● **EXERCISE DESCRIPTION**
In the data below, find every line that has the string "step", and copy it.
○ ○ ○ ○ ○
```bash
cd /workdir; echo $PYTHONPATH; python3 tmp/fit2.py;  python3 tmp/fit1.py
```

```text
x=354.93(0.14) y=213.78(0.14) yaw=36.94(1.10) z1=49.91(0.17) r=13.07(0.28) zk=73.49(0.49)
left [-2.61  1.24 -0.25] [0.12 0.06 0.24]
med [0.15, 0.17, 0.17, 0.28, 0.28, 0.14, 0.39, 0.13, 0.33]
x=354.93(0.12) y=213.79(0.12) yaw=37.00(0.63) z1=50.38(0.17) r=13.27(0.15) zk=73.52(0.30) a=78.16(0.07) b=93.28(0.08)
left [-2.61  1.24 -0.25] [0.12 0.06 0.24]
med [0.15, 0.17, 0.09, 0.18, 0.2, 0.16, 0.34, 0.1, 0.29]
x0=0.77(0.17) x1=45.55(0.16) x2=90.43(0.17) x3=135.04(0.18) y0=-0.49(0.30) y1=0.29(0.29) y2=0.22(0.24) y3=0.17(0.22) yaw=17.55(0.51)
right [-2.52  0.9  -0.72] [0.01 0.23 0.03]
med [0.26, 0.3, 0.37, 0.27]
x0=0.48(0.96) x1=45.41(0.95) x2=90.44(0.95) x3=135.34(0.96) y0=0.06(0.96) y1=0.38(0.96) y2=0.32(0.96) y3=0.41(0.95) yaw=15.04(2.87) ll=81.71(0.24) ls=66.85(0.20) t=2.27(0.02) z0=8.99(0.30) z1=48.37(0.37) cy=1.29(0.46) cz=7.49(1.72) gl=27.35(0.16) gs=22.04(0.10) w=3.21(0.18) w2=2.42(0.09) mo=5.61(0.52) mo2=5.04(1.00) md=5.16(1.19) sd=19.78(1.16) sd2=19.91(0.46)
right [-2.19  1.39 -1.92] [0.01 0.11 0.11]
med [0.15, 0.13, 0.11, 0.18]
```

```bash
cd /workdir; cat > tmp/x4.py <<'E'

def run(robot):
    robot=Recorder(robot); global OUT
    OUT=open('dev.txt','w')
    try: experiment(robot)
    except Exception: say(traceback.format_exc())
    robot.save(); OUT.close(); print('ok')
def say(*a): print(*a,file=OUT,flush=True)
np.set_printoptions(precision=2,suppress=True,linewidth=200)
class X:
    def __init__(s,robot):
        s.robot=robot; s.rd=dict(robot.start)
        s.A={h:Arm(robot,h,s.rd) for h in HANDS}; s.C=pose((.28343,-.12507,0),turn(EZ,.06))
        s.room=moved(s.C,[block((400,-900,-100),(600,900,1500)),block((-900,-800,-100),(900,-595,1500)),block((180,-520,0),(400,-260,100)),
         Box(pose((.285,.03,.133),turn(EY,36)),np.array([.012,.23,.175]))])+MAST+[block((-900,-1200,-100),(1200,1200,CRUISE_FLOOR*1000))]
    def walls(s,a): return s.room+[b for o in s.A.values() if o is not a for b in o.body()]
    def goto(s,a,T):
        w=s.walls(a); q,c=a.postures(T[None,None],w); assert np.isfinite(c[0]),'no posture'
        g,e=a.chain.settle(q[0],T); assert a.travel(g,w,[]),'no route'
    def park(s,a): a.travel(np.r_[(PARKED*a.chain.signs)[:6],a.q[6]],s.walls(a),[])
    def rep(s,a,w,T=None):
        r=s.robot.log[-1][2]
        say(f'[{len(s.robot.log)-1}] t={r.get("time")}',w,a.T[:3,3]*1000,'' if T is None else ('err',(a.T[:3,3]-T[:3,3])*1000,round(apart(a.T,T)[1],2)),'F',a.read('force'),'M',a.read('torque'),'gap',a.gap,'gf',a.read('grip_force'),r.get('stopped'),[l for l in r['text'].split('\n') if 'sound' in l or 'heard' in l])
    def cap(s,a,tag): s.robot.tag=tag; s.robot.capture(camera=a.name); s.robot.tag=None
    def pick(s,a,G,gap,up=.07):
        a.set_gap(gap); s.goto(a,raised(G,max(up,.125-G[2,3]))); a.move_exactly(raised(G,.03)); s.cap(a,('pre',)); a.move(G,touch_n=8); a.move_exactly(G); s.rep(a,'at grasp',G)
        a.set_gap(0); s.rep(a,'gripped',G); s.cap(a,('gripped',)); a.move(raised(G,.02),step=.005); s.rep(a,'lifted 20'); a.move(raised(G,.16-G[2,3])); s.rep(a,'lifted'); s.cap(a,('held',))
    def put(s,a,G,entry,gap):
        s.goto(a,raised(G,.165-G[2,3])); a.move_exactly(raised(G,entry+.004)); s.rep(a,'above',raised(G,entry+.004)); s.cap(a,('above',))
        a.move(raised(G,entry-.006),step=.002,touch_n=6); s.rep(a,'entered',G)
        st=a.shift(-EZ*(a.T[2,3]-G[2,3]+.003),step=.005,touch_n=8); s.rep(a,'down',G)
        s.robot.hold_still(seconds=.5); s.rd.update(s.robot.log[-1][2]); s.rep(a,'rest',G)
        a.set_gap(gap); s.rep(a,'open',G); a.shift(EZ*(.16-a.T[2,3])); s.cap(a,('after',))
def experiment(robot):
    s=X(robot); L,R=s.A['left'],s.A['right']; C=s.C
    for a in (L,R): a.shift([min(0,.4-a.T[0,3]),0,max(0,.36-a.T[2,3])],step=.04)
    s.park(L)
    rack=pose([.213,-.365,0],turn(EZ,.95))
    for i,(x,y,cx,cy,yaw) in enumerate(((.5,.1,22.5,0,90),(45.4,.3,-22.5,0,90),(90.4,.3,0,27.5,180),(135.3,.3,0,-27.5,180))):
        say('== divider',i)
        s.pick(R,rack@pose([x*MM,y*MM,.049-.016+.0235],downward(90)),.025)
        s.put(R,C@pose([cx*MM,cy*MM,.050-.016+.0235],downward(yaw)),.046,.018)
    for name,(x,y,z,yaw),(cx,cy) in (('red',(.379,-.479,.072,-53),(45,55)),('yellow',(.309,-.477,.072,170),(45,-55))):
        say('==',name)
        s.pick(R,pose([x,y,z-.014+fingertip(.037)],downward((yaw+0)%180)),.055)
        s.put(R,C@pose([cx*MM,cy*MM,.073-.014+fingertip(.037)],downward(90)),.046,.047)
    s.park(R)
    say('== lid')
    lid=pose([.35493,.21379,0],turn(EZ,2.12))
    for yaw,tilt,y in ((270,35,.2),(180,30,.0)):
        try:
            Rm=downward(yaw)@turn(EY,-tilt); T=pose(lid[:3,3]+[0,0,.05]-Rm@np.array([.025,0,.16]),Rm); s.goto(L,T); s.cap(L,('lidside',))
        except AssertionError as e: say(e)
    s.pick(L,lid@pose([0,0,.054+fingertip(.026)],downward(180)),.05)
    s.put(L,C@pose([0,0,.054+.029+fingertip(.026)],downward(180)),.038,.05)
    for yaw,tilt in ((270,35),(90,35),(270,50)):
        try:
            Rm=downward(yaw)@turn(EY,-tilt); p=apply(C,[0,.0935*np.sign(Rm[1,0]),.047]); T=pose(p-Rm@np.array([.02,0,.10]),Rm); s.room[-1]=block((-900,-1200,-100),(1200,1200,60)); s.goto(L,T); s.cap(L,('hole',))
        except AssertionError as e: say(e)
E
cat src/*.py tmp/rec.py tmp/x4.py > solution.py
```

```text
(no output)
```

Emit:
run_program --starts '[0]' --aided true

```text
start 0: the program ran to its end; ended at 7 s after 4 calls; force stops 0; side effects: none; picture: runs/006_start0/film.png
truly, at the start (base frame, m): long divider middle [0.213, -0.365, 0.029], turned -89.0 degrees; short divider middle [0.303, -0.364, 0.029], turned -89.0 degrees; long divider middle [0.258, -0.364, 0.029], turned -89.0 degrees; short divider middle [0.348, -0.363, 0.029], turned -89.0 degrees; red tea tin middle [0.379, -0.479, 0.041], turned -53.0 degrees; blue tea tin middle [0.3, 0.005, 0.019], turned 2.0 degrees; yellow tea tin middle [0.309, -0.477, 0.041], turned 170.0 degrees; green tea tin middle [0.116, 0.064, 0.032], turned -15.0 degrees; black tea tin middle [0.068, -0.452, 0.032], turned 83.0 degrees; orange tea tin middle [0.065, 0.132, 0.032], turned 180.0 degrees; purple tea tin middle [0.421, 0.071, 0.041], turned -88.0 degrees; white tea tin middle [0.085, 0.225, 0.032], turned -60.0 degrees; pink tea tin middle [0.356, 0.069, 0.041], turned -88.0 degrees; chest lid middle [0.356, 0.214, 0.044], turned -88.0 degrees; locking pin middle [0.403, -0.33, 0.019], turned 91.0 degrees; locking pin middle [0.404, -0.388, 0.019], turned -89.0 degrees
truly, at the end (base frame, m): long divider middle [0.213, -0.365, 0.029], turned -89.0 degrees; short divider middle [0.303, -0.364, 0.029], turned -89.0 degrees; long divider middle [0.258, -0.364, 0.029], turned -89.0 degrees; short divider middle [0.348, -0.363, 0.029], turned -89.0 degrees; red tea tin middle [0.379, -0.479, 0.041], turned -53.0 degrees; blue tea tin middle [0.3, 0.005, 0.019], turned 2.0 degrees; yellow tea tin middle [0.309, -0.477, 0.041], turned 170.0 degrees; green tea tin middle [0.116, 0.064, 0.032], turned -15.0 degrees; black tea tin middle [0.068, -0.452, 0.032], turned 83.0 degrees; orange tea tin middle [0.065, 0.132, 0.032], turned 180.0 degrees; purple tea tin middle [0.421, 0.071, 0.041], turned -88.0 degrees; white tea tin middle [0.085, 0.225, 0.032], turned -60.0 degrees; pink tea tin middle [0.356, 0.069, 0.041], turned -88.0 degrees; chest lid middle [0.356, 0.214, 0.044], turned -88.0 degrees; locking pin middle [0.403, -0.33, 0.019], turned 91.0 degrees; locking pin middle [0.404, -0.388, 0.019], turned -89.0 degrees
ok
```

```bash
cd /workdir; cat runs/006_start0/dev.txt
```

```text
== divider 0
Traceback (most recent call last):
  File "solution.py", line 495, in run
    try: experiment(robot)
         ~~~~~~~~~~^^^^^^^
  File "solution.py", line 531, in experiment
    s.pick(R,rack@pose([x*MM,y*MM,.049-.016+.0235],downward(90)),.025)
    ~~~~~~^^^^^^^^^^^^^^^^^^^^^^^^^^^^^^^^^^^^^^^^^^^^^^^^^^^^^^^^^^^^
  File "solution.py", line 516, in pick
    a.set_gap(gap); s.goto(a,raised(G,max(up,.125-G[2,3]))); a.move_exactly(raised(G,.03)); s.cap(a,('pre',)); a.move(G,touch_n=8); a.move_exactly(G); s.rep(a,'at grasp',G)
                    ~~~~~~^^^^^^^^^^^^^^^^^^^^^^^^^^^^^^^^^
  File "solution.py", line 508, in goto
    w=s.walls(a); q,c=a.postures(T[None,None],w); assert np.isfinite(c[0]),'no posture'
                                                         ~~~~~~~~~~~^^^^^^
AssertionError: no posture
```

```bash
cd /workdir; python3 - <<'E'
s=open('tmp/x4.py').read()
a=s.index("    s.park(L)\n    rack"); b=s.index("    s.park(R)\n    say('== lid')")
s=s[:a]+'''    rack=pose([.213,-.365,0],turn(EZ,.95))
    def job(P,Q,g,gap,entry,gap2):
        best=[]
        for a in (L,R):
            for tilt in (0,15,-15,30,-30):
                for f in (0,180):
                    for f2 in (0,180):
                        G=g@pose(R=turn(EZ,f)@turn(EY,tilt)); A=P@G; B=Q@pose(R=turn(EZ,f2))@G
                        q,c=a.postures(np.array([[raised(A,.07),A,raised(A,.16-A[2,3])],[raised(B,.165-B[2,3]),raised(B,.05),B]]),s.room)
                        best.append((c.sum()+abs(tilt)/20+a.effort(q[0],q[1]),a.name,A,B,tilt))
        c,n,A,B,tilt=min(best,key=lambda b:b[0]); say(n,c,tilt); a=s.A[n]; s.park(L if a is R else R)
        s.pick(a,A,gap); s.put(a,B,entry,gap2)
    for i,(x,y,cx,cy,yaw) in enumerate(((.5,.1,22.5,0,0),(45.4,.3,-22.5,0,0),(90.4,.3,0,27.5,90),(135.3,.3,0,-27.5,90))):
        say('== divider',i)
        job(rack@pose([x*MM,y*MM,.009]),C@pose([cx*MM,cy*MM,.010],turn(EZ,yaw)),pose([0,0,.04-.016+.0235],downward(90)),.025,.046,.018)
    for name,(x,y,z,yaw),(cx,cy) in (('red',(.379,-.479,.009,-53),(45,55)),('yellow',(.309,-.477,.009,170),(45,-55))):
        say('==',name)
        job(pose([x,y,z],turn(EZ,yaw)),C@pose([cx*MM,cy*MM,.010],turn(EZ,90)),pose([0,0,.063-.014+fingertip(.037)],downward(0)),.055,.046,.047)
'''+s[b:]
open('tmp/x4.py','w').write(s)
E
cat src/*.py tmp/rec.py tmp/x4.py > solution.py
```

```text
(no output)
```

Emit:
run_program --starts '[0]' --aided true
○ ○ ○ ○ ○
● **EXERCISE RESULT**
        a.set_gap(0); s.rep(a,'gripped',G); s.cap(a,('gripped',)); a.move(raised(G,.02),step=.005); s.rep(a,'lifted 20'); a.move(raised(G,.16-G[2,3])); s.rep(a,'lifted'); s.cap(a,('held',))
        a.move(raised(G,entry-.006),step=.002,touch_n=6); s.rep(a,'entered',G)
        st=a.shift(-EZ*(a.T[2,3]-G[2,3]+.003),step=.005,touch_n=8); s.rep(a,'down',G)
    for a in (L,R): a.shift([min(0,.4-a.T[0,3]),0,max(0,.36-a.T[2,3])],step=.04)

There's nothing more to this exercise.